Quem será que manda no meu corpo? Será a mente ou o coração? Quem será que dita as ordens finais e quem decidirá o que eu vou escolher? Quem me dirá se sigo pela direita e te amo, ou se sigo pela esquerda e te esqueço?
E se, de repente, eu decidir que não obedeço nem ao coração, nem à mente? Se decidir que vou seguir em frente? Se eu escutar a intuição da minha alma e resolver ficar entre amar-te e esquecer-te? Se optar por viver com esta ilusão, de que és meu [como nunca foste] e de que te tenho [como nunca te irei ter]?
Que poderá acontecer se me decidir a continuar a amar um rosto, que não conheço e que não sei se algum dia irei conhecer? Se optar por escolher o que poderá nunca chegar a ser verdade?
Afinal, eu pergunto-me: O que é ser meu? O que é passado e o que é futuro?
É aí que o coração e a mente se contradizem. Um vive de passados e o outro questiona futuros. O coração agarra-se ao que já viveu e a mente lembra-me que tudo pode acabar de um momento para o outro [até mesmo os sonhos].
Eu fico aqui, neste impasse entre o ser-te e o esquecer-te.
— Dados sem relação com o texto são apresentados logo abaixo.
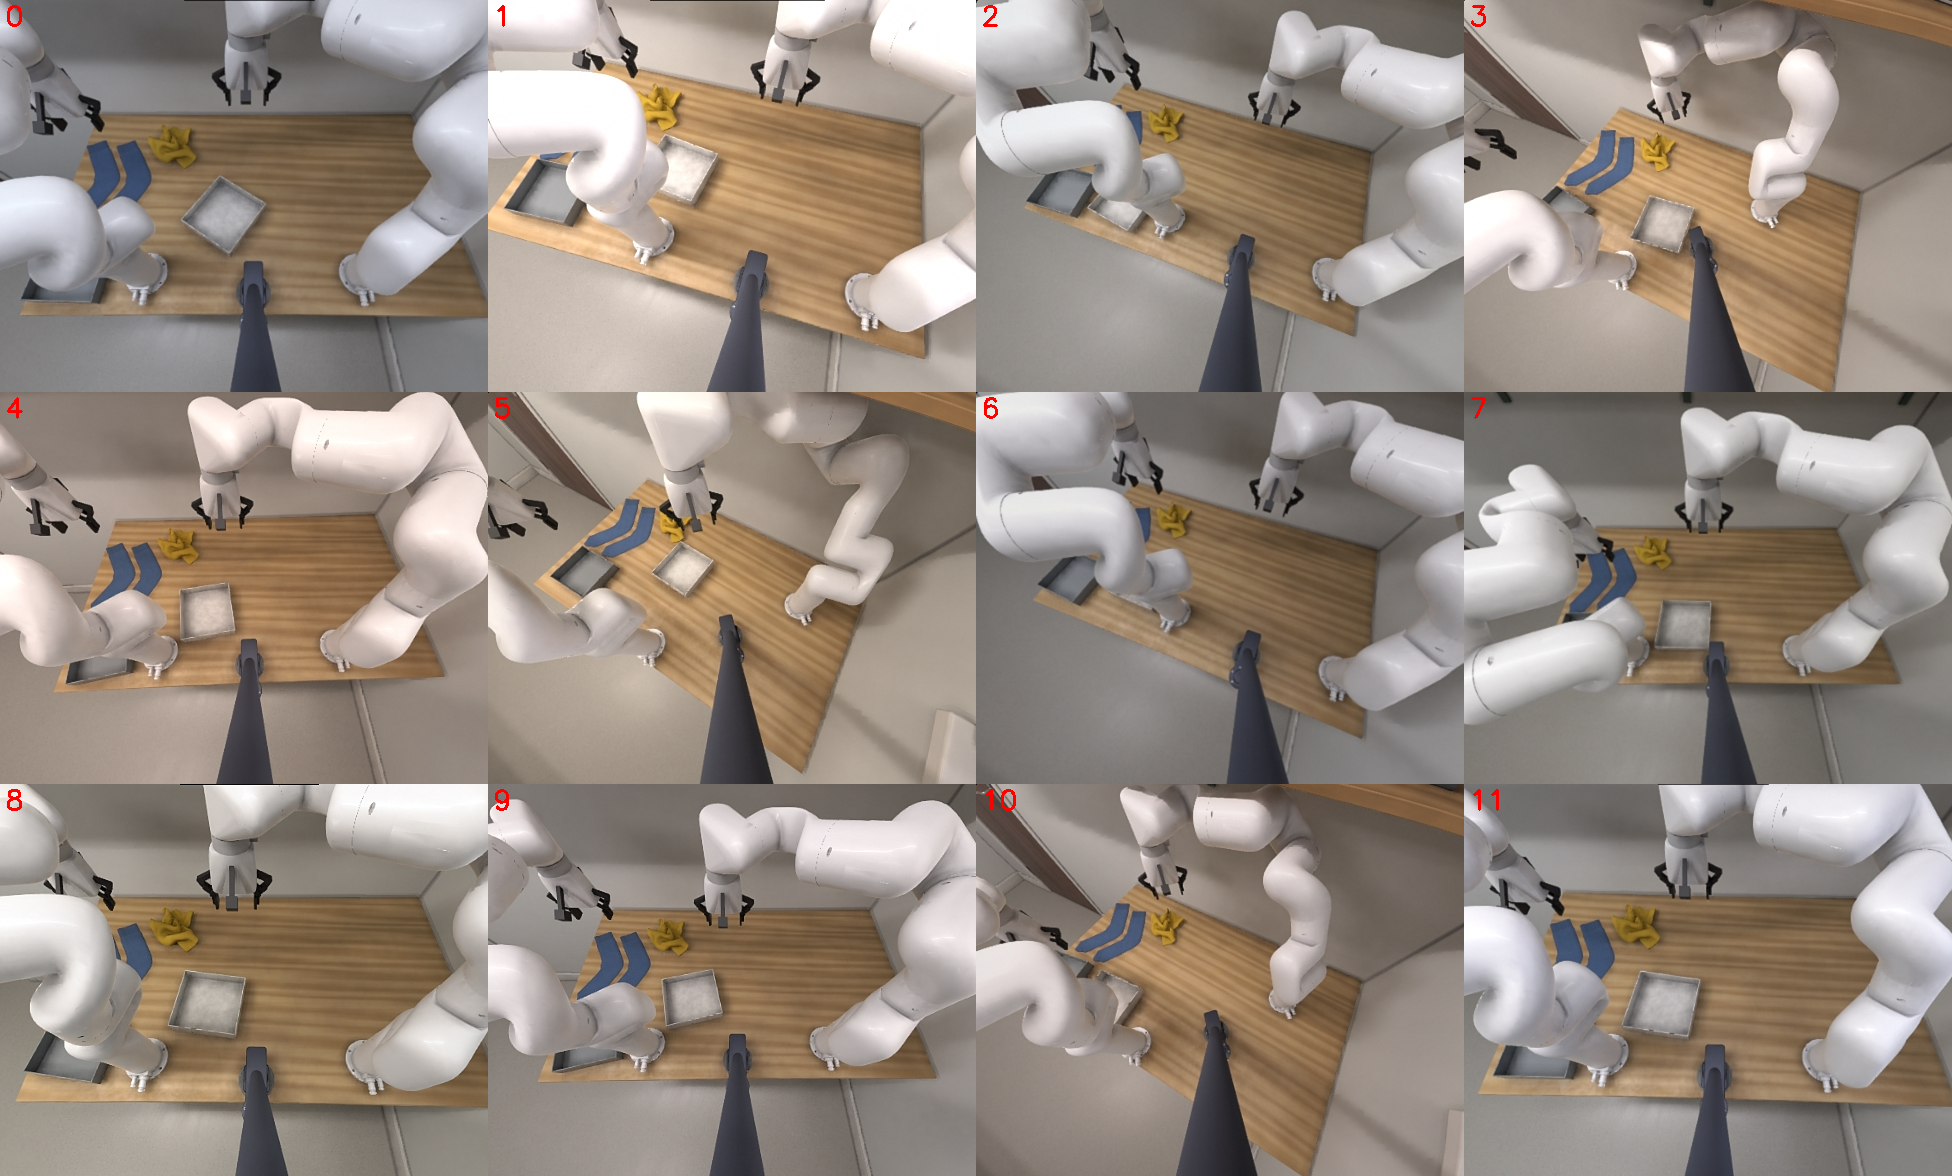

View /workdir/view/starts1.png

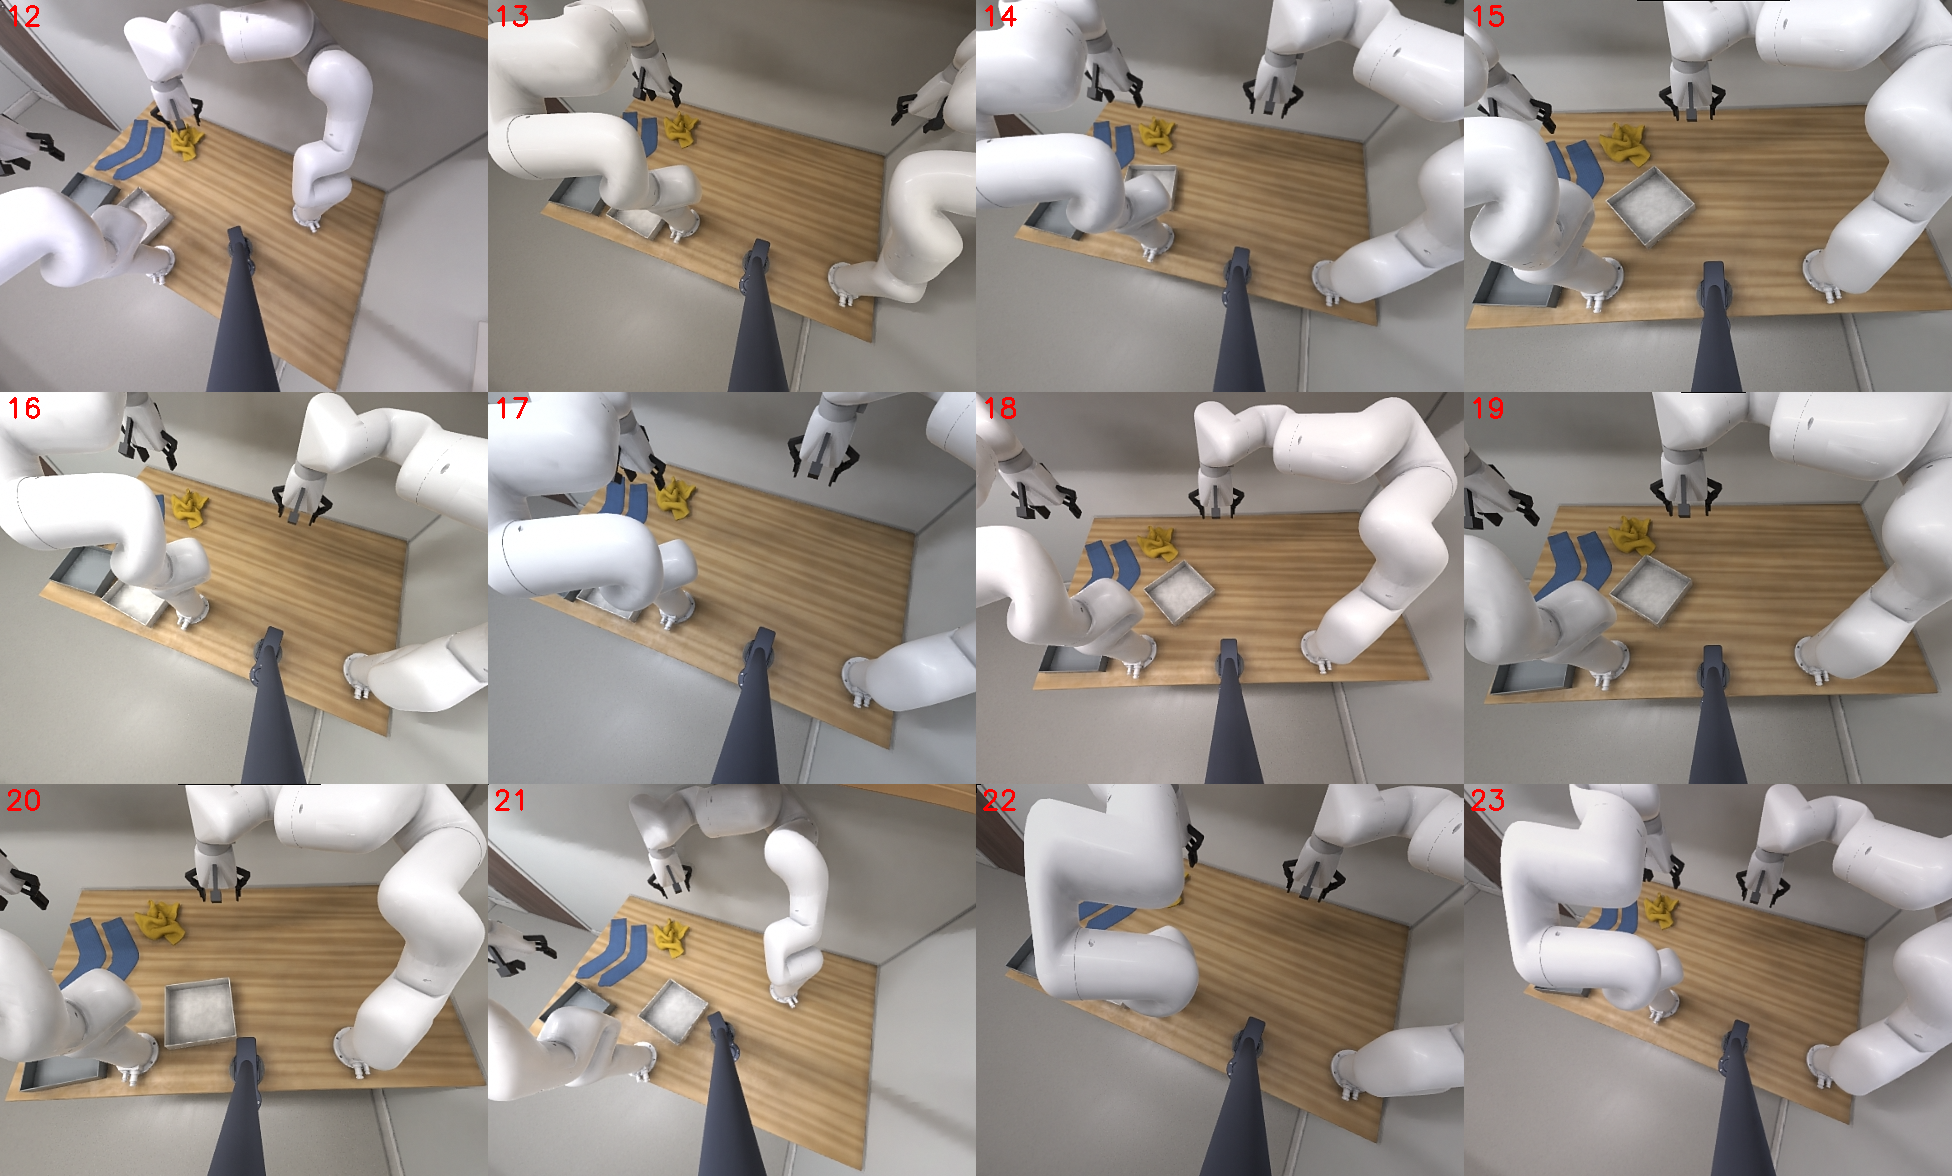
Fico como se o coração e a mente fossem duas paredes, que querem esmagar o meu corpo, evitando que ele se entregue ao amor. A mente testa a sua força, gritando-me para desistir desta idiotice. O coração fica em silêncio, abraçado aos seus sonhos, esperando pela hora certa para o amor aparecer.
É nesses momentos que eu peço ajuda à alma, porque ela é sempre mais coerente e não aceita imposições. Não aceita que a mente lhe grite, a todo o instante, que o amor nunca chegará da forma que eu o sonho. A mente adora fazer-me verter lágrimas e quer fazer-me acreditar que jamais serei amada. Ela gosta de, com o seu sorriso maldoso, me dizer que sou tão feia que nunca existirá no mundo ninguém capaz de me amar.
Só mesmo a alma me poderá ajudar nesta batalha. Só ela poderá dar a mão ao coração e dizer-me para não desistir do amor. É dela a frase «o que é teu, ninguém te tira». É ela que me diz «vamos lá viver, ou melhor continuar a viver». Carinhosamente, conforta-me com um «deixa passar os dias e continua a espalhar o teu amor pelo universo».
E eu acredito que o amor está comigo e vai, um dia, aparecer na minha vida. Tenho que continuar a viver e a sorrir para a vida. Ela irá decidir quando é a hora certa para tudo acontecer.
Está decidido. Vou continuar entre o amar-te e o esquecer-te. Entre o ser e o sonhar. Também não posso esquecer-me de que tenho de me amar.
Afinal, quem manda no corpo é a alma. É ela que decide a quem se vai aliar para vencer cada uma das batalhas da nossa vida. Porque é verdade: dois mandam mais do que um. E, neste caso, a alma e o coração decidiram que o amor vai continuar a existir em mim, por mais que a mente não concorde e me contrarie.